CRESCENDO NA CONTRADIÇÃO
O COMEÇO DO FIM
Quando a coordenação foi deposta não havia ainda substitutos e seus administradores
avisaram que não haveria mais coordenação regional. Durante um bom período, o Projeto ficou
sem coordenação técnica e a perda do entusiasmo foi o primeiro efeito.
Desde maio de 2000 até o momento, intensificou-se o processo de desnaturação do
Projeto. Os profissionais são incitados a se reunir por categoria. A noção de equipe começou a
degenerar em corporativismo.
Apesar de nossa condição marginal, a maioria das equipes de saúde da família incorporou
a metodologia e acompanham com zelo o andamento de cada uma das famílias atendidas. Em
agosto de 2000, estávamos atendendo 677 famílias ou 3.604 pessoas em extrema dificuldade.
Podem ser contados nos dedos de uma mão os pacientes internados a cada mês.
A capacitação passou a se resumir às reuniões de discussão de casos, com exceção de
algumas unidades que tomaram as rédeas do processo defendendo o projeto atingido na sua
alma.
E é precisamente na ação coordenada do Programa de Saúdes da Família que se
fundamenta o Programa de Saúde Mental, já que a responsabilidade compartilhada é uma
das bases da metodologia criada.
Além do mais, as equipes volantes são extremamente pequenas. Insuficientes. Essa
situação põe em risco a qualidade do trabalho.
Segundo nossos cálculos, para compor a equipe de saúde mental deve ser considerada a
seguinte proporcionalidade: um técnico de saúde mental para cada duas equipes de saúde da
família, devendo vinte por cento serem psiquiatras e oitenta por cento psicólogos,
assistentes sociais, terapeutas ocupacionais ou enfermeiros.
Esses profissionais devem ser escolhidos por seu perfil e não por sua habilitação
acadêmica.
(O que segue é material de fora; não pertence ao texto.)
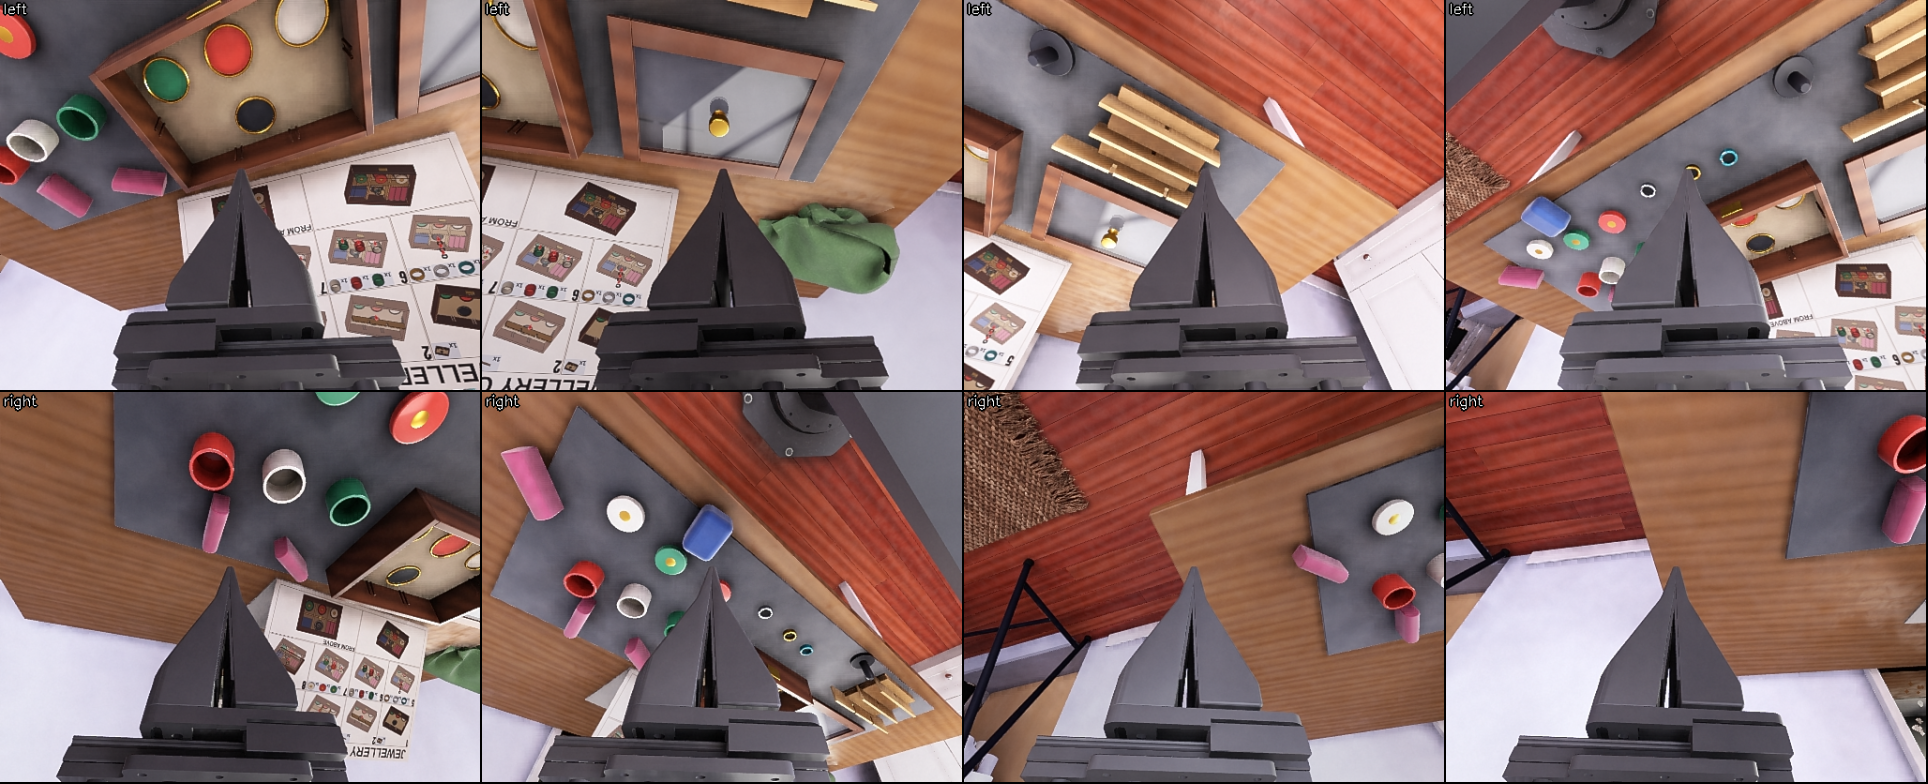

Não é qualquer pessoa que se dispõe a navegar na violência sem a proteção dos
muros do hospital, do ambulatório ou do hospital-dia. Essa espécie de psicanalistas de pés
descalços que praticam uma clínica muito mais complexa do que a do consultório.
De fato, o programa de saúde mental precisa ser avaliado para computara redução
de internações psiquiátricas, de suicídios, de violência familiar e comunitária e do uso
abusivo de drogas.
Por fim, acreditamos que nossa metodologia é altamente substitutiva, mas não totalmente.
Não existem camas não manicomiais em São Paulo e, de fato, vez ou outra, somos
obrigados a internar alguém em hospital psiquiátrico.
1 Há, aqui, um retorno ao conceito de amigo qualificado, que deu origem à profissão de
acompanhante terapêutico.
2 Os gregos tinham duas palavras para se referir à produção: práxis, que é a ação do agir e
poiésis, que é a ação de fabricar. A obra acabada é o poema.
Questão: Nas Unidades de Saúde, o atendimento conhecido por Acolhimento se define por:
a) Escutar a demanda e realizar encaminhamento para especialistas.
b) Escutar a demanda e intervir para resolver os problemas no próprio local.
c) Escutar a demanda e intervir através de medicamentos calmantes.
d) Escutar a demanda e propor soluções estabelecidas por protocolos.
e) Escutar a demanda e realizar psicoterapia.
Questão: A proposta de montar equipes de saúde mental volantes para trabalhar com equipes de
saúde da família tinha por objetivo:
a) Diminuir custos de contratação de equipe especializada.
b) Agilizar a resolução dos problemas durante os atendimentos médicos.
c) Evitar a construção de unidades físicas, que exigiriam maior tempo e dinheiro.
d) Diminuir a ansiedade dos pacientes por agilizar atendimentos especializados.
e) Evitar consultas psiquiátricas e psicológicas para evitar demanda de tratamento
especializado.
Questão: Na lógica da Saúde da Família, entende-se que o paciente é todo o grupo familiar
porque:
a) A família é produtora das doenças mentais.
b) O sofrimento mental está localizado nas relações entre os membros da família e o próprio
território.
c) O sofrimento mental é efeito dos processos de violência do território contra a família.
d) A doença mental é hereditária e sempre mais de um membro da família apresenta
sofrimento
e) O doente mental é causa do sofrimento dos outros membros da família.